“I’ve brought it. Nineteen copybooks and a dozen blank ones, though it was so hard to make Delrio pack them up.”
“Hurrah for the new ones! We did so want some for the ‘Traveller’s Joy,’ the paper at Leukerbad was so bad. You should hear the verses the Doctor wrote on the mud baths. They are as stunning as ‘Fly Leaves.’ Mr. Editor, I say,” as Lord Fordham’s tall figure strode towards them, “she has brought out a dozen clean copybooks. Isn’t that a joy for the ‘Joy’?”
“Had you no other intentions for them?” said Fordham, detecting something of disappointment in Babie’s face. “You surely were not going to write exercises in them?”
“Oh, no!” said Babie, “only—”
“She can’t mention it on Sunday,” said Armine, a little wickedly. “It’s a wonderful long story about the Crusaders.”
“And,” explained Babie, “our governess said we—that is I—thought of nothing else, and made the Lessons at Church and everything else apply to it, so she made me resolve to say nothing about it on Sunday.”

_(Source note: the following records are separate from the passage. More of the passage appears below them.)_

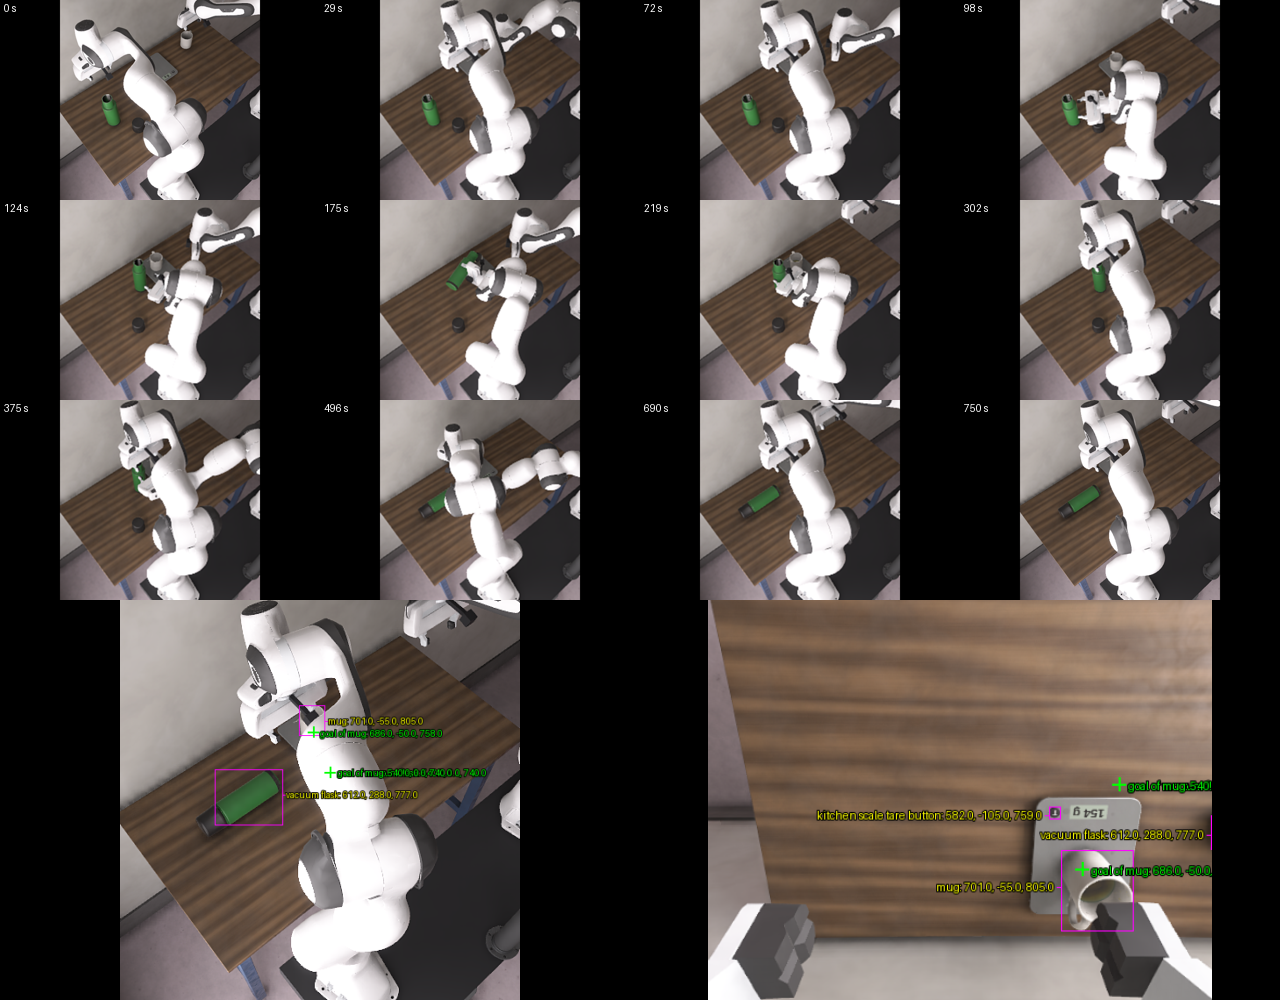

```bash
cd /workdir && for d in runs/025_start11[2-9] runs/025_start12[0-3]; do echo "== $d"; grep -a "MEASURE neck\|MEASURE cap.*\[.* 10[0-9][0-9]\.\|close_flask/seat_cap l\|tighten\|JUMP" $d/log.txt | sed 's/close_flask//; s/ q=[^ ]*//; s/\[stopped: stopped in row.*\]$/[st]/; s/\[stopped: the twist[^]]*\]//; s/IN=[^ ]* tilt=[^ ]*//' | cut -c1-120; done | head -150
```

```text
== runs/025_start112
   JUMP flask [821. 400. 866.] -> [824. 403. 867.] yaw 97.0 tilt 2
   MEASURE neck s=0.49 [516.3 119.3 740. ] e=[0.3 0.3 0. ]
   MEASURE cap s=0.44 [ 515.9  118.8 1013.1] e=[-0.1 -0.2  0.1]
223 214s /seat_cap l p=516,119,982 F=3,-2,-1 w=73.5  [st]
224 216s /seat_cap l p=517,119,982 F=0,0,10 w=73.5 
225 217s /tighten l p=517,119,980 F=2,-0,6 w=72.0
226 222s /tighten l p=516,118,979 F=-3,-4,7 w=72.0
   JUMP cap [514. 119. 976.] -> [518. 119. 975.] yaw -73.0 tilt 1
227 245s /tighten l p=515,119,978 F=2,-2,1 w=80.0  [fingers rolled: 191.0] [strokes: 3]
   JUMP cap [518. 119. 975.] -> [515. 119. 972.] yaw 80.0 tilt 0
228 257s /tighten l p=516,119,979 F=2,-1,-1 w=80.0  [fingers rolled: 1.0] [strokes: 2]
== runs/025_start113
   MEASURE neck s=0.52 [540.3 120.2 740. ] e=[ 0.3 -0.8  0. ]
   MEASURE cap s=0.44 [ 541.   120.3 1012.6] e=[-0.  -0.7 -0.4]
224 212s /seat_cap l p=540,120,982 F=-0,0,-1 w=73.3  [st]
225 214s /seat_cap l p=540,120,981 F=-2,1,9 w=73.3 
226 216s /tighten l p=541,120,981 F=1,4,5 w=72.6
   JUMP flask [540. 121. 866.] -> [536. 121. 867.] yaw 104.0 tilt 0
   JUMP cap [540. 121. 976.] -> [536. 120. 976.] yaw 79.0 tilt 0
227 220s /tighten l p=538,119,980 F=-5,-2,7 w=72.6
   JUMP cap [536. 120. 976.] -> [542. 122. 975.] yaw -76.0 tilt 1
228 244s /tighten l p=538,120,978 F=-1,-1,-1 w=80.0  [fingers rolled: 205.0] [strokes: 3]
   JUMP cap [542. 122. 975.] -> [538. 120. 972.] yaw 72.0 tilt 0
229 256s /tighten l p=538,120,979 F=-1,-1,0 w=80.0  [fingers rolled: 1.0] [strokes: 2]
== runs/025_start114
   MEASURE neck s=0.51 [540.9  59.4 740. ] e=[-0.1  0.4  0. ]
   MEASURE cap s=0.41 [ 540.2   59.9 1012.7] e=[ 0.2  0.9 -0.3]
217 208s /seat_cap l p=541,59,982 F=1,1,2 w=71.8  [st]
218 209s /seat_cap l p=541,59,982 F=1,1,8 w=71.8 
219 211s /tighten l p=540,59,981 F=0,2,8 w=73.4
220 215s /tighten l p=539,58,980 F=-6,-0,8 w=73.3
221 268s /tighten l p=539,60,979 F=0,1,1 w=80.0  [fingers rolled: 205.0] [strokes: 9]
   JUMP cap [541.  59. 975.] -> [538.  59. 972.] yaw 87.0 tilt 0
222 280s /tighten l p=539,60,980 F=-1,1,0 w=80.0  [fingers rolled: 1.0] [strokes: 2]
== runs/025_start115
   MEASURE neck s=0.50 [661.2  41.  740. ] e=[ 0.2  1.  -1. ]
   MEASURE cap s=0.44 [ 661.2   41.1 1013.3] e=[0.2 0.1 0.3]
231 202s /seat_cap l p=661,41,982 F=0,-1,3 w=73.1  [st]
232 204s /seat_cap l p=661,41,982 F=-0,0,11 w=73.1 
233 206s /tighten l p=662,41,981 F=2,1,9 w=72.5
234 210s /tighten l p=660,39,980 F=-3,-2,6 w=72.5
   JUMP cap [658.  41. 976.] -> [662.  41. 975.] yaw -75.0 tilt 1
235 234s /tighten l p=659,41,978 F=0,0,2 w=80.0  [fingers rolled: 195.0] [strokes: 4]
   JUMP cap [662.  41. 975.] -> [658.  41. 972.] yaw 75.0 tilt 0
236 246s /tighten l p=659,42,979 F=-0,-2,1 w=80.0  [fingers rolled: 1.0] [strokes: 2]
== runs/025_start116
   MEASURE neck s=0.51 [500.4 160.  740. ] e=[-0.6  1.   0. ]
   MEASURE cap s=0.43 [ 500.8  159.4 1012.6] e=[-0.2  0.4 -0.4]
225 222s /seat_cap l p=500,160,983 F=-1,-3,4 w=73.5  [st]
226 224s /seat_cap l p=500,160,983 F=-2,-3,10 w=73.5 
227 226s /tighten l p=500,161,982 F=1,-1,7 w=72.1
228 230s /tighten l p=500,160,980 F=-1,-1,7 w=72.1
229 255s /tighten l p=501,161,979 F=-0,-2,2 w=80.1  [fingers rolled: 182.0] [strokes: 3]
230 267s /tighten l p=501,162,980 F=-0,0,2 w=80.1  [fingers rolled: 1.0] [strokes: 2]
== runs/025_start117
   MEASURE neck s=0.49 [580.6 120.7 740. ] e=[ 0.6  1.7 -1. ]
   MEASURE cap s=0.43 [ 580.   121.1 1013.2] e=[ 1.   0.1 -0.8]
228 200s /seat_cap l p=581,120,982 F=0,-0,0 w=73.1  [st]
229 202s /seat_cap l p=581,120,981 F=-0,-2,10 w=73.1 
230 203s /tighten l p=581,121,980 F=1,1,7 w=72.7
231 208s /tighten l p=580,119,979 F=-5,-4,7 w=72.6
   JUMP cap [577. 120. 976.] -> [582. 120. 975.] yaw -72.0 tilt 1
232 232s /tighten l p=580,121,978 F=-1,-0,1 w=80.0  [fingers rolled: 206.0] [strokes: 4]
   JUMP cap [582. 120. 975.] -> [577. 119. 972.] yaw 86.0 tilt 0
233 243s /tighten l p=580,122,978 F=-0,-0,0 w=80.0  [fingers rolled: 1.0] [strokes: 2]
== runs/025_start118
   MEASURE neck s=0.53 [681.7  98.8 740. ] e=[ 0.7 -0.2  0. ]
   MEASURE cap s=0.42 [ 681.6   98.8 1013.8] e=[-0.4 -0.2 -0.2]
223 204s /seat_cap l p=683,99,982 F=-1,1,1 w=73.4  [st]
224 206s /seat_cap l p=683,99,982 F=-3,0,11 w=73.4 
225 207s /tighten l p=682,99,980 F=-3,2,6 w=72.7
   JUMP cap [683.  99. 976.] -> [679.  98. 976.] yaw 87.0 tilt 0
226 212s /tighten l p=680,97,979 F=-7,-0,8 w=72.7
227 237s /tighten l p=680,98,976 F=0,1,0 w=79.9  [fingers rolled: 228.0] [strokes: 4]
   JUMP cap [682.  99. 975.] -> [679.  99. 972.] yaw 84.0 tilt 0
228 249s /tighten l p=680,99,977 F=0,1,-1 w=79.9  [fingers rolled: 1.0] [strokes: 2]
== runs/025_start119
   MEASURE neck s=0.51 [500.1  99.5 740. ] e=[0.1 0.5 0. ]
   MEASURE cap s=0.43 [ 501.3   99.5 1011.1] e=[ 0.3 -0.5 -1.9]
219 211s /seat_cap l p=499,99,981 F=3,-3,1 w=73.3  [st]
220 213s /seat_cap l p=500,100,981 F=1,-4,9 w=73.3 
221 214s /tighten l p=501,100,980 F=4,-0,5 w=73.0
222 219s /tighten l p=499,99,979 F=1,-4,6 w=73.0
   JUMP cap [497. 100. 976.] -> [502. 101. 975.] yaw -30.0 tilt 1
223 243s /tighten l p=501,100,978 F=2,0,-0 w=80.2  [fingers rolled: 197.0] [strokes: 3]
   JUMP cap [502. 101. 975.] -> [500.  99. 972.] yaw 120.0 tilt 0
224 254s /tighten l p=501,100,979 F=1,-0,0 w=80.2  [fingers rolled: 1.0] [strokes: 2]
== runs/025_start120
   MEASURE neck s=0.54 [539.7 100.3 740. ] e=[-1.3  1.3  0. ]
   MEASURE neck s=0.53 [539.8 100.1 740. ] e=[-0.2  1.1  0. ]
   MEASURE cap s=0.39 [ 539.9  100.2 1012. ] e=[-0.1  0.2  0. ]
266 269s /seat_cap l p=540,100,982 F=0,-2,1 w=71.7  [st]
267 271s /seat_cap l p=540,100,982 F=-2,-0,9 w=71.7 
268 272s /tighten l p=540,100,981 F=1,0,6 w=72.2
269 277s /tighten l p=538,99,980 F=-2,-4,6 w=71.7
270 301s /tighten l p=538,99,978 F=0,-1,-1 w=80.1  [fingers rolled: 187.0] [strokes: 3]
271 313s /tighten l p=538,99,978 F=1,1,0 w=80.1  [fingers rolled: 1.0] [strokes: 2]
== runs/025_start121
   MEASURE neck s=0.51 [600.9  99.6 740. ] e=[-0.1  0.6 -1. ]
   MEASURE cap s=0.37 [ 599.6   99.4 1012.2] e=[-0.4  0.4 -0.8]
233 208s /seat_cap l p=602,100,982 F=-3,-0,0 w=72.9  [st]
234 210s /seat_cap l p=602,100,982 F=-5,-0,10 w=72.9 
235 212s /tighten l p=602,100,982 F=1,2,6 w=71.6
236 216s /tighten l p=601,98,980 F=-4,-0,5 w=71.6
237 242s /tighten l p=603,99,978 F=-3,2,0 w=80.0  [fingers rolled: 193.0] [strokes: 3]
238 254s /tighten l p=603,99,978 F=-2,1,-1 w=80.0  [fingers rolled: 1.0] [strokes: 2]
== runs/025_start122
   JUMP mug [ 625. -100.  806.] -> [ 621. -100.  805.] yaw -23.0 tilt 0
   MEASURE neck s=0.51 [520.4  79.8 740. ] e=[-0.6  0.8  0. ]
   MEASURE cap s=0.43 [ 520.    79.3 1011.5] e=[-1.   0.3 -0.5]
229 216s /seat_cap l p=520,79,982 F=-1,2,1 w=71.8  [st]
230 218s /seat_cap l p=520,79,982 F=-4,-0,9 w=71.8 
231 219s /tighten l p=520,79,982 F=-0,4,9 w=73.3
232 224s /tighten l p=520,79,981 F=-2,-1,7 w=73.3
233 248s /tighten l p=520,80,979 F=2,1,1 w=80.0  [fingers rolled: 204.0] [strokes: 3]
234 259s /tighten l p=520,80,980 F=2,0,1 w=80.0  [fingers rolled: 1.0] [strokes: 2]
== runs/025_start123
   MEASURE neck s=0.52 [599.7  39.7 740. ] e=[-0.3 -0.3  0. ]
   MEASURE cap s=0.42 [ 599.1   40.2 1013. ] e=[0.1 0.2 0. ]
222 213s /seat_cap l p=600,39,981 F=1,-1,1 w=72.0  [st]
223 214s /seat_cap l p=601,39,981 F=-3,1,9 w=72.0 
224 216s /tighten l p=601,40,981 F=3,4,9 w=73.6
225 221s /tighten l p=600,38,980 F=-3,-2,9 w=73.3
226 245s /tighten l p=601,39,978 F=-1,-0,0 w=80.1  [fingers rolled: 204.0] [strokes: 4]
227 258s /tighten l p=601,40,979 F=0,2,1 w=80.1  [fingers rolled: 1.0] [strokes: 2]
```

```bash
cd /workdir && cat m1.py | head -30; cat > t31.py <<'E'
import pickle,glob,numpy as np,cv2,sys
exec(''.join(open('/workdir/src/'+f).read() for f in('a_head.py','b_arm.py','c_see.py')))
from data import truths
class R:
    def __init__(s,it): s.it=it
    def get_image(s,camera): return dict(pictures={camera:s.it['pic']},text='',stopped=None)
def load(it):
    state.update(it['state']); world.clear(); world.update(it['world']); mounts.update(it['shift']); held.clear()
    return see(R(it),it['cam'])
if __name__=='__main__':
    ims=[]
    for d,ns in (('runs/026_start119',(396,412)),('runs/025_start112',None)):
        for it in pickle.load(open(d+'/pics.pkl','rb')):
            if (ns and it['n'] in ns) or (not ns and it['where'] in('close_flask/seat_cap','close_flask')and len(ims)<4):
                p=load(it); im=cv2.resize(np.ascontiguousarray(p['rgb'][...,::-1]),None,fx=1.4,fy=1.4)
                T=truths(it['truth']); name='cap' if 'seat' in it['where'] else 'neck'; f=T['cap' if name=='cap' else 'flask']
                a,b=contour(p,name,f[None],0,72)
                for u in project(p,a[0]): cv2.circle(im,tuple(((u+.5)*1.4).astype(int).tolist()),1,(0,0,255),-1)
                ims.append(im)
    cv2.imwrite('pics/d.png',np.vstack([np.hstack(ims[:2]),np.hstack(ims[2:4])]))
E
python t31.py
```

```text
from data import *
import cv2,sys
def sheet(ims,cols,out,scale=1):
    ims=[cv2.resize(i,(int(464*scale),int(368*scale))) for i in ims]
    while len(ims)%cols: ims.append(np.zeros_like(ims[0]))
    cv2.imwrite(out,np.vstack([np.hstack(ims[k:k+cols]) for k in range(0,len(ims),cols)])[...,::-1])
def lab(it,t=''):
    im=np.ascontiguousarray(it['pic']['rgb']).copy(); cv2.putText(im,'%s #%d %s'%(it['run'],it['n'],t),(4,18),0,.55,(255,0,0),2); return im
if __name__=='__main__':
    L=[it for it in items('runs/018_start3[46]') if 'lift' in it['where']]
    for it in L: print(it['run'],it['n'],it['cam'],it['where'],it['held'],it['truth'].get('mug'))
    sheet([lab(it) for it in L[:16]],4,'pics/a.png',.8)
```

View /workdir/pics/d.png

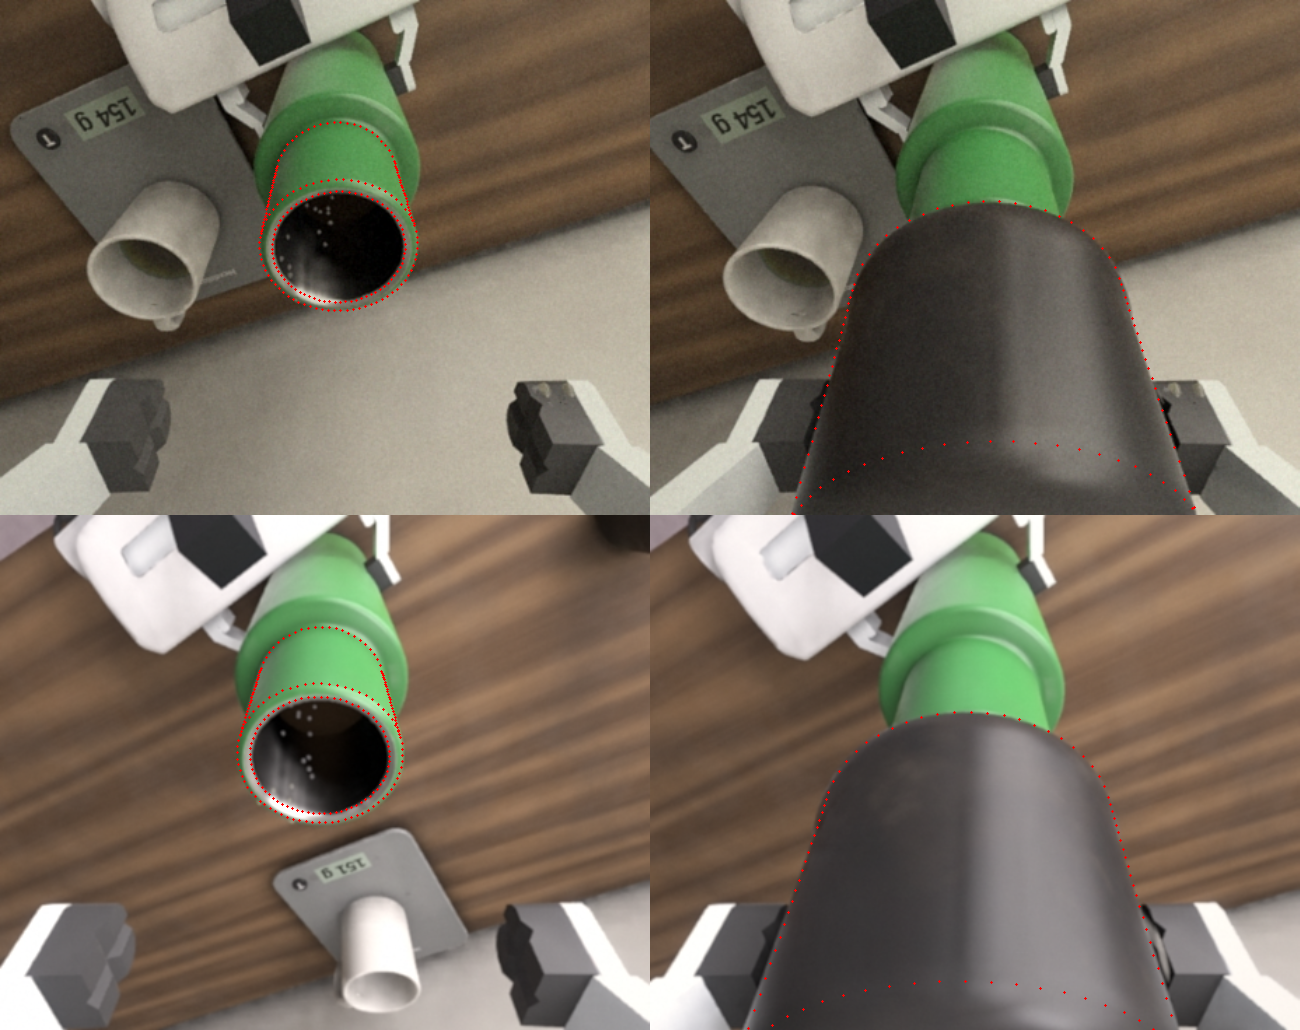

“And she has brought out nineteen copybooks full of it,” added Armine.
“Yes,” said Babie, “but the little speckled ones are very small, and have half the leaves torn out, and we used to write larger when we began. I think,” she added, with the humility of an aspirant contributor towards the editor of a popular magazine, “if Lord Fordham would be so kind as to look at it, Armie thought it might do what people call, I believe, supplying the serial element of fiction, and I should be happy to copy it out for each number, if I write well enough.”
The word “happy,” was so genuine, and the speech so comical, that the Editor had much ado to keep his countenance as he gave considerable hopes that the serial element should be thus supplied in the MS. magazine.
Meantime, the two mothers were walking about and resting together, keeping their young people in some degree in view, and discussing at first the subject most on their minds, their sons’ bodily health, and the past danger, for which Caroline found a deeply sympathetic listener, and one who took a hopeful view of Armine.